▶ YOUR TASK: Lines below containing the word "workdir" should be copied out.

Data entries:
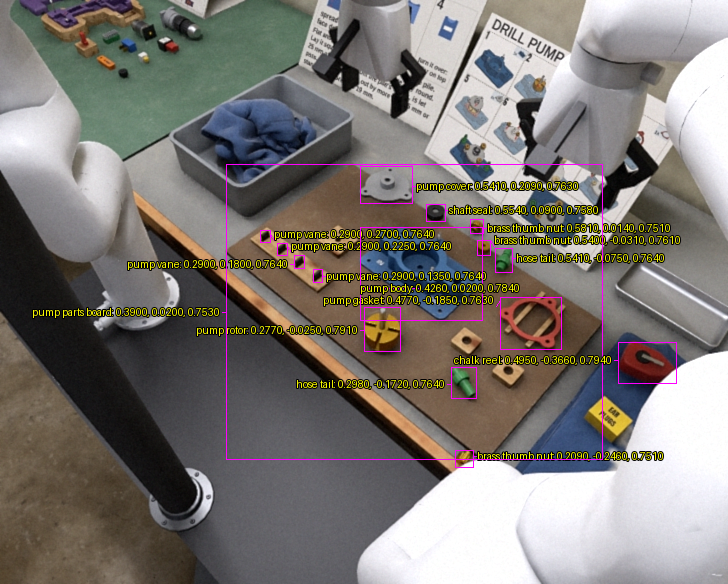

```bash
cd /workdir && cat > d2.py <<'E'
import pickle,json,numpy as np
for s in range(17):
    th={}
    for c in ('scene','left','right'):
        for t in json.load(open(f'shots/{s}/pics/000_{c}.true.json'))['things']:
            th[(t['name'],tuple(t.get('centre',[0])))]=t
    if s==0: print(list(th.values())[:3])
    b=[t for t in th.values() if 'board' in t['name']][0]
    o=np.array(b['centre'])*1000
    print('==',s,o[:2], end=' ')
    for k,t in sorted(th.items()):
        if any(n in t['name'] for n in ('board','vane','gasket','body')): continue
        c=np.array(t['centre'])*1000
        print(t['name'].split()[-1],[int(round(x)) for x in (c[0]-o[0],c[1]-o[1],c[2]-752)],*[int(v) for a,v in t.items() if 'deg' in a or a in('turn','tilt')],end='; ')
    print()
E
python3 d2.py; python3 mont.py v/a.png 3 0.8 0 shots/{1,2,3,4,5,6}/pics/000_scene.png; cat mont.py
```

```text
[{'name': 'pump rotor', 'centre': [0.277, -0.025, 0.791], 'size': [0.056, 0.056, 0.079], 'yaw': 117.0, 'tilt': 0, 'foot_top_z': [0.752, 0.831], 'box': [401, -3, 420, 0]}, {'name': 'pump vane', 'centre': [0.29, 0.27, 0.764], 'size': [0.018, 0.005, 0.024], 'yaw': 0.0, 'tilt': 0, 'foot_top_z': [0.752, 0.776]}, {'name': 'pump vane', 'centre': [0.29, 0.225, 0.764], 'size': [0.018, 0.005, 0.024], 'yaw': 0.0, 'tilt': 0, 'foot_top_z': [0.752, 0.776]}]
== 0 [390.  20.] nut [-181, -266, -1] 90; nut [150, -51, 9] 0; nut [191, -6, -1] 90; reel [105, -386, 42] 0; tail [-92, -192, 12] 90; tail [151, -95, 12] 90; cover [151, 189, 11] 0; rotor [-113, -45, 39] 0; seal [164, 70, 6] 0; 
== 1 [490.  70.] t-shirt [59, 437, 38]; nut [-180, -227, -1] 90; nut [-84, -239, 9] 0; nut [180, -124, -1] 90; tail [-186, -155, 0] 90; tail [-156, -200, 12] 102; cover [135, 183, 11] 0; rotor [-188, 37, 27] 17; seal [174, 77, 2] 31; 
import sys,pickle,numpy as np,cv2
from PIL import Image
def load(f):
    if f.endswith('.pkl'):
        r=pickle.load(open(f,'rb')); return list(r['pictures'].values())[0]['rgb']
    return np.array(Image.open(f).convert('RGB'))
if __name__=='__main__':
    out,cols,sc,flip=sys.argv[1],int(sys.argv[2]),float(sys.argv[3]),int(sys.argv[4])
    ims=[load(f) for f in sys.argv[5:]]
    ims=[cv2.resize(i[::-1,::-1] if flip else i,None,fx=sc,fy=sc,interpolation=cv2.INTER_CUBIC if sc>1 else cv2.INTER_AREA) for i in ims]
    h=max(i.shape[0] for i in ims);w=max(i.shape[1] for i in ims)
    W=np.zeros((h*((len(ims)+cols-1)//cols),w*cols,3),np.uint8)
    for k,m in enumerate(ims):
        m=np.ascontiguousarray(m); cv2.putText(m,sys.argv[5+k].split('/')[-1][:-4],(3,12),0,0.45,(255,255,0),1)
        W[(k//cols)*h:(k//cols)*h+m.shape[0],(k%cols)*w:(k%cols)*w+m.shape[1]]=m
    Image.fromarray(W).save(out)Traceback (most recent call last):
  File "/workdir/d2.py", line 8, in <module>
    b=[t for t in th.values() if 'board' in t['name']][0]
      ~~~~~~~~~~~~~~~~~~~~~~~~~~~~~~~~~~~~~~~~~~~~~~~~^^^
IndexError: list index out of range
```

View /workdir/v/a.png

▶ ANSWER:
cd /workdir && cat > d2.py <<'E'
  File "/workdir/d2.py", line 8, in <module>
View /workdir/v/a.png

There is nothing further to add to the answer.